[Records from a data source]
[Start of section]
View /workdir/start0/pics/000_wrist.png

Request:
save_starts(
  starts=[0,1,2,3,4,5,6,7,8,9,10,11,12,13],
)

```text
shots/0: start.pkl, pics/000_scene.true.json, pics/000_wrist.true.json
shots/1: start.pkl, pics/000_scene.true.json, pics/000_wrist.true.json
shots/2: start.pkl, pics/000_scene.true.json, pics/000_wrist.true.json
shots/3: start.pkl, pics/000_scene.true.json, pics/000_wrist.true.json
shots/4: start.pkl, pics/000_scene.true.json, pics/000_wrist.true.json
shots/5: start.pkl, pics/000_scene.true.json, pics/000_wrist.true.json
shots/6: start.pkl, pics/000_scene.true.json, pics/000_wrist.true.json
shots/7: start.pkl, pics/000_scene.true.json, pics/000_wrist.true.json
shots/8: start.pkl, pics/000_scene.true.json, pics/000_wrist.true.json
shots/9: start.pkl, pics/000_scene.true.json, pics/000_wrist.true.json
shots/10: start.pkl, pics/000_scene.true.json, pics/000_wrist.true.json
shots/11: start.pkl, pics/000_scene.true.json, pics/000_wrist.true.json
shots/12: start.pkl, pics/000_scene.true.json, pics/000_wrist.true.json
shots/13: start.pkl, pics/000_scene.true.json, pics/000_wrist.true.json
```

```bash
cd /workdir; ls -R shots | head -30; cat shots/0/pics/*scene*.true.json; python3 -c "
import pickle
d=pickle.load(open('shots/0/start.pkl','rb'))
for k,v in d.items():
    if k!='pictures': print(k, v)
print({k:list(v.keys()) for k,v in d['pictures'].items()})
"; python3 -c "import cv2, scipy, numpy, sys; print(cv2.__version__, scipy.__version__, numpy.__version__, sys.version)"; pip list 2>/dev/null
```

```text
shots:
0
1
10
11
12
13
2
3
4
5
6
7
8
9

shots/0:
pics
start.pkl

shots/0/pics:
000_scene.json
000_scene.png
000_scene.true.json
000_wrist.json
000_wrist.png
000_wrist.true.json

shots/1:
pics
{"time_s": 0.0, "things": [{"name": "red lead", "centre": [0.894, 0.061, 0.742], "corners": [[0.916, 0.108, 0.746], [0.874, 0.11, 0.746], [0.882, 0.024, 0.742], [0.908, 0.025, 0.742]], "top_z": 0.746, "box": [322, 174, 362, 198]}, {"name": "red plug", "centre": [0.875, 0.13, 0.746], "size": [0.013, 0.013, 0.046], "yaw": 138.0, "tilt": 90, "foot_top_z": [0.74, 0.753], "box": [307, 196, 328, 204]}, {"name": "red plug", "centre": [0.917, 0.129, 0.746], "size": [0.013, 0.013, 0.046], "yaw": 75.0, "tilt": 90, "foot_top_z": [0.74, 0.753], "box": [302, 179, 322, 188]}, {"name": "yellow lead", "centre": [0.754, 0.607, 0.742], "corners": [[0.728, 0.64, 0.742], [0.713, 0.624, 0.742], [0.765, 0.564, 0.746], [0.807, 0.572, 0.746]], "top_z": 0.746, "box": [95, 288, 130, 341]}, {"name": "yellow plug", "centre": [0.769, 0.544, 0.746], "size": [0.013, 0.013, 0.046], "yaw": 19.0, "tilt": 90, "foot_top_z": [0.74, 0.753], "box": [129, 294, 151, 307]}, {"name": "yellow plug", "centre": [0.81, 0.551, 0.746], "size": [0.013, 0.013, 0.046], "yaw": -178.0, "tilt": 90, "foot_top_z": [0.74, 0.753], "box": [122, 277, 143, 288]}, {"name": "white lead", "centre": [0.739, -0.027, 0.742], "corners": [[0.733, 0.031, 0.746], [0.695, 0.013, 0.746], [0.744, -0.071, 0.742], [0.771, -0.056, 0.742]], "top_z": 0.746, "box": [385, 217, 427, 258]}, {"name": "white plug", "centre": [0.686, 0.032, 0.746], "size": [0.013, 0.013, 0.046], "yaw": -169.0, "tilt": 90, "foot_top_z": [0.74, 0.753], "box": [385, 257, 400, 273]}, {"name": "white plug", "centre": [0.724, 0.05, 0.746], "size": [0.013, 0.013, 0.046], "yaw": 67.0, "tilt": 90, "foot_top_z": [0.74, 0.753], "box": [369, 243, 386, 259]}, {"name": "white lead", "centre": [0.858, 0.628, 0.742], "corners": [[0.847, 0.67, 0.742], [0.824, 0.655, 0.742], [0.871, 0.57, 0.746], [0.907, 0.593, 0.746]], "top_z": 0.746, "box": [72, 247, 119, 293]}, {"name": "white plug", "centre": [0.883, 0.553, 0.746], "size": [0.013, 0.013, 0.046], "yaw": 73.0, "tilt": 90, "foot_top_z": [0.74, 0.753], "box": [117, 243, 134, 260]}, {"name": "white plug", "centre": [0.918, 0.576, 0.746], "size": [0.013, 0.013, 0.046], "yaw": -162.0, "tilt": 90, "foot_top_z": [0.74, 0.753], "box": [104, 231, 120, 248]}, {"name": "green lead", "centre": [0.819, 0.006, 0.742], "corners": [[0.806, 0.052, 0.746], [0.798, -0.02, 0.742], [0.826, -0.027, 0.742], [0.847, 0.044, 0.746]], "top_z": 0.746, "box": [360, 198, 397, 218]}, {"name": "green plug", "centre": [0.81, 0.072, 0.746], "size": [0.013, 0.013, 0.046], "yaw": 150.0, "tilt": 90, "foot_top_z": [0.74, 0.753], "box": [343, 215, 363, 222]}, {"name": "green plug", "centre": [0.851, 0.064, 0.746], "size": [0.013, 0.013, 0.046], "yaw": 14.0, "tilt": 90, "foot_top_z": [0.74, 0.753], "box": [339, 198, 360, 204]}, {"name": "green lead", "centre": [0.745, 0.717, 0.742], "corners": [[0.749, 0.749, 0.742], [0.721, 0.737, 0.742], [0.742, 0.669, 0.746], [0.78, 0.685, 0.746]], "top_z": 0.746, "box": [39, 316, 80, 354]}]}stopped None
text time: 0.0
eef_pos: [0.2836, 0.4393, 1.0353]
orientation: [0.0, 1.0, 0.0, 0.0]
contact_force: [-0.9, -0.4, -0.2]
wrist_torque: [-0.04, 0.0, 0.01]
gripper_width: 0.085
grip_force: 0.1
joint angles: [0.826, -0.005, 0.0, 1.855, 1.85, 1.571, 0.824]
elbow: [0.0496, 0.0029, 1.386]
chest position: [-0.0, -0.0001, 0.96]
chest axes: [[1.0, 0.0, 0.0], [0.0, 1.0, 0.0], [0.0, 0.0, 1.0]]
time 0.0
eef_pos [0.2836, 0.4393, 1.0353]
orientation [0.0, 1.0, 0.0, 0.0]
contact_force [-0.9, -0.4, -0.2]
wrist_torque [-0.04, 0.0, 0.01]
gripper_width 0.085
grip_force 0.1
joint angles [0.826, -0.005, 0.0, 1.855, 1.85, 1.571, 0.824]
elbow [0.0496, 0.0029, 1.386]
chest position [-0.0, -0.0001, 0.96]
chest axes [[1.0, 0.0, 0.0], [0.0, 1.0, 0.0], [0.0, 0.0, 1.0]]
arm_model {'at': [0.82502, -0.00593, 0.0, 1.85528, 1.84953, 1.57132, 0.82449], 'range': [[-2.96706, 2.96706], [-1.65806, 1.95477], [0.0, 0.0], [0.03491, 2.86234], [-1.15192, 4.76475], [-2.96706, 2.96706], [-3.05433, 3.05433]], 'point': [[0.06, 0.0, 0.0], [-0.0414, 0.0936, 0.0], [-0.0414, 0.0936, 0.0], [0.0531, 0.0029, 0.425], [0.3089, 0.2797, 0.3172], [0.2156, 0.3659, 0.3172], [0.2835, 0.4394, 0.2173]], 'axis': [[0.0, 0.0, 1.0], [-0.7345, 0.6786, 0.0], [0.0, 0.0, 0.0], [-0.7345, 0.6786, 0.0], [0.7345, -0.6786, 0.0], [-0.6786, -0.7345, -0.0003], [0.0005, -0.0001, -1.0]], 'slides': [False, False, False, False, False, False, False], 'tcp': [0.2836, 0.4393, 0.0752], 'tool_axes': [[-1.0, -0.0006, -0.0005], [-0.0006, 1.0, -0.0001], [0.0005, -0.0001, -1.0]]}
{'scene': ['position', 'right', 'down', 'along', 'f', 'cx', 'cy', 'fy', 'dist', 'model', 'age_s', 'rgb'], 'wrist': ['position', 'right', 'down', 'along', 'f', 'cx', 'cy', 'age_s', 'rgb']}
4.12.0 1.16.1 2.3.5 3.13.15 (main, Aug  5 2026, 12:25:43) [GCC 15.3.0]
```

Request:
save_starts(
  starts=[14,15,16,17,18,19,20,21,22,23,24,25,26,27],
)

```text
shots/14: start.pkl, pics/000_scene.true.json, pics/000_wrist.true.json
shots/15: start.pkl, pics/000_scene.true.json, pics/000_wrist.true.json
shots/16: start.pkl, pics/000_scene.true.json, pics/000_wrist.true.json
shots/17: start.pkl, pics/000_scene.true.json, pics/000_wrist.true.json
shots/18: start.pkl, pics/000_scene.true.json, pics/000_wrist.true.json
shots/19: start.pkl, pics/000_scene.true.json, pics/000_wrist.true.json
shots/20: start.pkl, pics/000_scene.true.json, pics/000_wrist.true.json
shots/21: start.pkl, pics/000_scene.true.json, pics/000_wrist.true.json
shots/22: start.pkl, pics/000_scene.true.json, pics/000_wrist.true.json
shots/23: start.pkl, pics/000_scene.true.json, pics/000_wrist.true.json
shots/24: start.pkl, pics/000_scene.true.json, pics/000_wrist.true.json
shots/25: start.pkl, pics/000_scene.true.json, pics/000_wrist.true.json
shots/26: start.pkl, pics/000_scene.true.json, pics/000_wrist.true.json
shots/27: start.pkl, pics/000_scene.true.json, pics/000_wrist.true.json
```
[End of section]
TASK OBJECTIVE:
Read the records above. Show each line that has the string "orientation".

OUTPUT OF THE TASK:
orientation: [0.0, 1.0, 0.0, 0.0]
orientation [0.0, 1.0, 0.0, 0.0]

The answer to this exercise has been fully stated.